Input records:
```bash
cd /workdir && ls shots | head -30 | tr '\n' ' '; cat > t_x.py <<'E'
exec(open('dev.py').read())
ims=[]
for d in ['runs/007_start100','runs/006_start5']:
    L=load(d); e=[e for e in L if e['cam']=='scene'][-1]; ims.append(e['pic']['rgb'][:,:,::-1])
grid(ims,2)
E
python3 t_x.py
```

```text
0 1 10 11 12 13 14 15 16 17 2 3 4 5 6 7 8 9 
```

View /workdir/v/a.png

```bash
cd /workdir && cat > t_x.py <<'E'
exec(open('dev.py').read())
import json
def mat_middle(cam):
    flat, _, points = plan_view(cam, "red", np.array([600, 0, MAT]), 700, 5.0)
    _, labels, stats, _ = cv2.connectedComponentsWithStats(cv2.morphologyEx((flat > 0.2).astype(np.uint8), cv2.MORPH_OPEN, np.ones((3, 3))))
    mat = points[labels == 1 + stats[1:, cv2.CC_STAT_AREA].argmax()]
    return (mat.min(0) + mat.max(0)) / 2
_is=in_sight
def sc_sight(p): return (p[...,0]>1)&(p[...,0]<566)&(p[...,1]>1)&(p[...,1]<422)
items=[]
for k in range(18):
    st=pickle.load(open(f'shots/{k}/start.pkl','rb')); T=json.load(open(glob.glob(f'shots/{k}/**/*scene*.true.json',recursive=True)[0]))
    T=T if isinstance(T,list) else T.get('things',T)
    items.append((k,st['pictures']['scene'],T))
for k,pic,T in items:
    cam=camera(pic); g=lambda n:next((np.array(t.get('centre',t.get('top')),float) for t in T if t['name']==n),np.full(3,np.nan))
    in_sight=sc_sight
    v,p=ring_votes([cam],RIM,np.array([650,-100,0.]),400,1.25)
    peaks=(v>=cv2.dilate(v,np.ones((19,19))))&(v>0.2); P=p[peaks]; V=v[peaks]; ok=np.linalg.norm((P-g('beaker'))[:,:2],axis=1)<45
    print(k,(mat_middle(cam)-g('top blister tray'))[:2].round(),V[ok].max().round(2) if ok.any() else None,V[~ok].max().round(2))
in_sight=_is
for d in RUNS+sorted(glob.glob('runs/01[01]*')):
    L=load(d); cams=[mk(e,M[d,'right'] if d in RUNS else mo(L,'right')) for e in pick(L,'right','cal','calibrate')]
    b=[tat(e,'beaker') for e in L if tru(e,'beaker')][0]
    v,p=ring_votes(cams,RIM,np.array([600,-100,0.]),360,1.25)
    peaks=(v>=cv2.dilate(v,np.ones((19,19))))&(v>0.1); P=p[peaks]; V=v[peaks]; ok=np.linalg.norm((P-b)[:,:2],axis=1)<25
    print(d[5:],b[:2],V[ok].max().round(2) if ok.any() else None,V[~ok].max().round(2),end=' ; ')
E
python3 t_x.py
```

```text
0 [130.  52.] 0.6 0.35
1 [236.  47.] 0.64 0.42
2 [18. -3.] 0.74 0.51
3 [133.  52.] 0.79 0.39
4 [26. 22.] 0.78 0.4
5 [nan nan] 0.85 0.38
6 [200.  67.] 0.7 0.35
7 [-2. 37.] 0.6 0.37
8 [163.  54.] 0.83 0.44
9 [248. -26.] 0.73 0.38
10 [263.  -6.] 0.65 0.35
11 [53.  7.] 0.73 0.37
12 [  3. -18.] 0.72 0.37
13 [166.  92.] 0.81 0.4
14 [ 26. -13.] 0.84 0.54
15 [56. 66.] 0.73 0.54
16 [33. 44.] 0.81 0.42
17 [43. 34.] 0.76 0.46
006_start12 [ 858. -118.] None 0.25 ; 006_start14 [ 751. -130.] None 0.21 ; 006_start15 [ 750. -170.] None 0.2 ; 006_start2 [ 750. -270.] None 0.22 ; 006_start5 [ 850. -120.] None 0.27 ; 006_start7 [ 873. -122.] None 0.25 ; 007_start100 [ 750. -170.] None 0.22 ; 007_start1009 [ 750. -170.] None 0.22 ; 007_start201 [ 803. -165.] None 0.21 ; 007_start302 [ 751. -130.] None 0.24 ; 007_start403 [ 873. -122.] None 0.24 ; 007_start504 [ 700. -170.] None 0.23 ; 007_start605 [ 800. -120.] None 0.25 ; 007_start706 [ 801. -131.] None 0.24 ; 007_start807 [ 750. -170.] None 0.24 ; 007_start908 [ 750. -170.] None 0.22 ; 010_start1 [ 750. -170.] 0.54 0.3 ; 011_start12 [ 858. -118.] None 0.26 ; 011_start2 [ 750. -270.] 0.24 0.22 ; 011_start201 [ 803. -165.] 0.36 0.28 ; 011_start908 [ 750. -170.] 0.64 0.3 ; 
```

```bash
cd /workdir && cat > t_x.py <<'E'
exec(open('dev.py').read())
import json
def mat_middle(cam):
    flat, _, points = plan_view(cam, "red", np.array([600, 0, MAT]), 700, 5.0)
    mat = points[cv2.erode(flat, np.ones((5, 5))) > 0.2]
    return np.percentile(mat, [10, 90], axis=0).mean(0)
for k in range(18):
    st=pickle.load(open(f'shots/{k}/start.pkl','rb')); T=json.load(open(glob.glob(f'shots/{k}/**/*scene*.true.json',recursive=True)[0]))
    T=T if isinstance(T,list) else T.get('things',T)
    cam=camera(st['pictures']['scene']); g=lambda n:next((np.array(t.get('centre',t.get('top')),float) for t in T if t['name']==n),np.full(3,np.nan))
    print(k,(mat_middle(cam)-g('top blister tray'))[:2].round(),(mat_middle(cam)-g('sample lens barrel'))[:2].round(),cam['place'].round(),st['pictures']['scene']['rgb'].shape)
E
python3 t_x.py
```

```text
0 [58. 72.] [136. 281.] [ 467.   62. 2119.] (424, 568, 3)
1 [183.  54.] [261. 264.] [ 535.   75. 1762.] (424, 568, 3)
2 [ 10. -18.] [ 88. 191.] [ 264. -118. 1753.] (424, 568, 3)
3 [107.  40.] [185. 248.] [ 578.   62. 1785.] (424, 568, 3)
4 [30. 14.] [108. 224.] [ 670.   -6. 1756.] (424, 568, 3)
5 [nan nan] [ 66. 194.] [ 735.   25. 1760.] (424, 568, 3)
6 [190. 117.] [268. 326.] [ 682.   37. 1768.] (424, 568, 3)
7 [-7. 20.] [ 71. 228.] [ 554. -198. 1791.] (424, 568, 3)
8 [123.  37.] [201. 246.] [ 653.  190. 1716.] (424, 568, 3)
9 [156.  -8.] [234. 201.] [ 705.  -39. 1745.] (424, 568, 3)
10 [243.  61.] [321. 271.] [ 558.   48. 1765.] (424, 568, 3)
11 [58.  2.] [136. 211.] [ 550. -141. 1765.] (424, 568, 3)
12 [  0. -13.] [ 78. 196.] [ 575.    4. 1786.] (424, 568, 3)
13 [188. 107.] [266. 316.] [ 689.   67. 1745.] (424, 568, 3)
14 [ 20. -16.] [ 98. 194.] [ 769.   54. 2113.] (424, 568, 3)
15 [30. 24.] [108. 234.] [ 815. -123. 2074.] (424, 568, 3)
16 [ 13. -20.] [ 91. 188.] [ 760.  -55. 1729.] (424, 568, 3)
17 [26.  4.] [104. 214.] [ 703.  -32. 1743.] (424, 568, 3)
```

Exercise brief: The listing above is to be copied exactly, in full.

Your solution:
```bash
cd /workdir && ls shots | head -30 | tr '\n' ' '; cat > t_x.py <<'E'
exec(open('dev.py').read())
ims=[]
for d in ['runs/007_start100','runs/006_start5']:
    L=load(d); e=[e for e in L if e['cam']=='scene'][-1]; ims.append(e['pic']['rgb'][:,:,::-1])
grid(ims,2)
E
python3 t_x.py
```

```text
0 1 10 11 12 13 14 15 16 17 2 3 4 5 6 7 8 9 
```

View /workdir/v/a.png

```bash
cd /workdir && cat > t_x.py <<'E'
exec(open('dev.py').read())
import json
def mat_middle(cam):
    flat, _, points = plan_view(cam, "red", np.array([600, 0, MAT]), 700, 5.0)
    _, labels, stats, _ = cv2.connectedComponentsWithStats(cv2.morphologyEx((flat > 0.2).astype(np.uint8), cv2.MORPH_OPEN, np.ones((3, 3))))
    mat = points[labels == 1 + stats[1:, cv2.CC_STAT_AREA].argmax()]
    return (mat.min(0) + mat.max(0)) / 2
_is=in_sight
def sc_sight(p): return (p[...,0]>1)&(p[...,0]<566)&(p[...,1]>1)&(p[...,1]<422)
items=[]
for k in range(18):
    st=pickle.load(open(f'shots/{k}/start.pkl','rb')); T=json.load(open(glob.glob(f'shots/{k}/**/*scene*.true.json',recursive=True)[0]))
    T=T if isinstance(T,list) else T.get('things',T)
    items.append((k,st['pictures']['scene'],T))
for k,pic,T in items:
    cam=camera(pic); g=lambda n:next((np.array(t.get('centre',t.get('top')),float) for t in T if t['name']==n),np.full(3,np.nan))
    in_sight=sc_sight
    v,p=ring_votes([cam],RIM,np.array([650,-100,0.]),400,1.25)
    peaks=(v>=cv2.dilate(v,np.ones((19,19))))&(v>0.2); P=p[peaks]; V=v[peaks]; ok=np.linalg.norm((P-g('beaker'))[:,:2],axis=1)<45
    print(k,(mat_middle(cam)-g('top blister tray'))[:2].round(),V[ok].max().round(2) if ok.any() else None,V[~ok].max().round(2))
in_sight=_is
for d in RUNS+sorted(glob.glob('runs/01[01]*')):
    L=load(d); cams=[mk(e,M[d,'right'] if d in RUNS else mo(L,'right')) for e in pick(L,'right','cal','calibrate')]
    b=[tat(e,'beaker') for e in L if tru(e,'beaker')][0]
    v,p=ring_votes(cams,RIM,np.array([600,-100,0.]),360,1.25)
    peaks=(v>=cv2.dilate(v,np.ones((19,19))))&(v>0.1); P=p[peaks]; V=v[peaks]; ok=np.linalg.norm((P-b)[:,:2],axis=1)<25
    print(d[5:],b[:2],V[ok].max().round(2) if ok.any() else None,V[~ok].max().round(2),end=' ; ')
E
python3 t_x.py
```

```text
0 [130.  52.] 0.6 0.35
1 [236.  47.] 0.64 0.42
2 [18. -3.] 0.74 0.51
3 [133.  52.] 0.79 0.39
4 [26. 22.] 0.78 0.4
5 [nan nan] 0.85 0.38
6 [200.  67.] 0.7 0.35
7 [-2. 37.] 0.6 0.37
8 [163.  54.] 0.83 0.44
9 [248. -26.] 0.73 0.38
10 [263.  -6.] 0.65 0.35
11 [53.  7.] 0.73 0.37
12 [  3. -18.] 0.72 0.37
13 [166.  92.] 0.81 0.4
14 [ 26. -13.] 0.84 0.54
15 [56. 66.] 0.73 0.54
16 [33. 44.] 0.81 0.42
17 [43. 34.] 0.76 0.46
006_start12 [ 858. -118.] None 0.25 ; 006_start14 [ 751. -130.] None 0.21 ; 006_start15 [ 750. -170.] None 0.2 ; 006_start2 [ 750. -270.] None 0.22 ; 006_start5 [ 850. -120.] None 0.27 ; 006_start7 [ 873. -122.] None 0.25 ; 007_start100 [ 750. -170.] None 0.22 ; 007_start1009 [ 750. -170.] None 0.22 ; 007_start201 [ 803. -165.] None 0.21 ; 007_start302 [ 751. -130.] None 0.24 ; 007_start403 [ 873. -122.] None 0.24 ; 007_start504 [ 700. -170.] None 0.23 ; 007_start605 [ 800. -120.] None 0.25 ; 007_start706 [ 801. -131.] None 0.24 ; 007_start807 [ 750. -170.] None 0.24 ; 007_start908 [ 750. -170.] None 0.22 ; 010_start1 [ 750. -170.] 0.54 0.3 ; 011_start12 [ 858. -118.] None 0.26 ; 011_start2 [ 750. -270.] 0.24 0.22 ; 011_start201 [ 803. -165.] 0.36 0.28 ; 011_start908 [ 750. -170.] 0.64 0.3 ; 
```

```bash
cd /workdir && cat > t_x.py <<'E'
exec(open('dev.py').read())
import json
def mat_middle(cam):
    flat, _, points = plan_view(cam, "red", np.array([600, 0, MAT]), 700, 5.0)
    mat = points[cv2.erode(flat, np.ones((5, 5))) > 0.2]
    return np.percentile(mat, [10, 90], axis=0).mean(0)
for k in range(18):
    st=pickle.load(open(f'shots/{k}/start.pkl','rb')); T=json.load(open(glob.glob(f'shots/{k}/**/*scene*.true.json',recursive=True)[0]))
    T=T if isinstance(T,list) else T.get('things',T)
    cam=camera(st['pictures']['scene']); g=lambda n:next((np.array(t.get('centre',t.get('top')),float) for t in T if t['name']==n),np.full(3,np.nan))
    print(k,(mat_middle(cam)-g('top blister tray'))[:2].round(),(mat_middle(cam)-g('sample lens barrel'))[:2].round(),cam['place'].round(),st['pictures']['scene']['rgb'].shape)
E
python3 t_x.py
```

```text
0 [58. 72.] [136. 281.] [ 467.   62. 2119.] (424, 568, 3)
1 [183.  54.] [261. 264.] [ 535.   75. 1762.] (424, 568, 3)
2 [ 10. -18.] [ 88. 191.] [ 264. -118. 1753.] (424, 568, 3)
3 [107.  40.] [185. 248.] [ 578.   62. 1785.] (424, 568, 3)
4 [30. 14.] [108. 224.] [ 670.   -6. 1756.] (424, 568, 3)
5 [nan nan] [ 66. 194.] [ 735.   25. 1760.] (424, 568, 3)
6 [190. 117.] [268. 326.] [ 682.   37. 1768.] (424, 568, 3)
7 [-7. 20.] [ 71. 228.] [ 554. -198. 1791.] (424, 568, 3)
8 [123.  37.] [201. 246.] [ 653.  190. 1716.] (424, 568, 3)
9 [156.  -8.] [234. 201.] [ 705.  -39. 1745.] (424, 568, 3)
10 [243.  61.] [321. 271.] [ 558.   48. 1765.] (424, 568, 3)
11 [58.  2.] [136. 211.] [ 550. -141. 1765.] (424, 568, 3)
12 [  0. -13.] [ 78. 196.] [ 575.    4. 1786.] (424, 568, 3)
13 [188. 107.] [266. 316.] [ 689.   67. 1745.] (424, 568, 3)
14 [ 20. -16.] [ 98. 194.] [ 769.   54. 2113.] (424, 568, 3)
15 [30. 24.] [108. 234.] [ 815. -123. 2074.] (424, 568, 3)
16 [ 13. -20.] [ 91. 188.] [ 760.  -55. 1729.] (424, 568, 3)
17 [26.  4.] [104. 214.] [ 703.  -32. 1743.] (424, 568, 3)
```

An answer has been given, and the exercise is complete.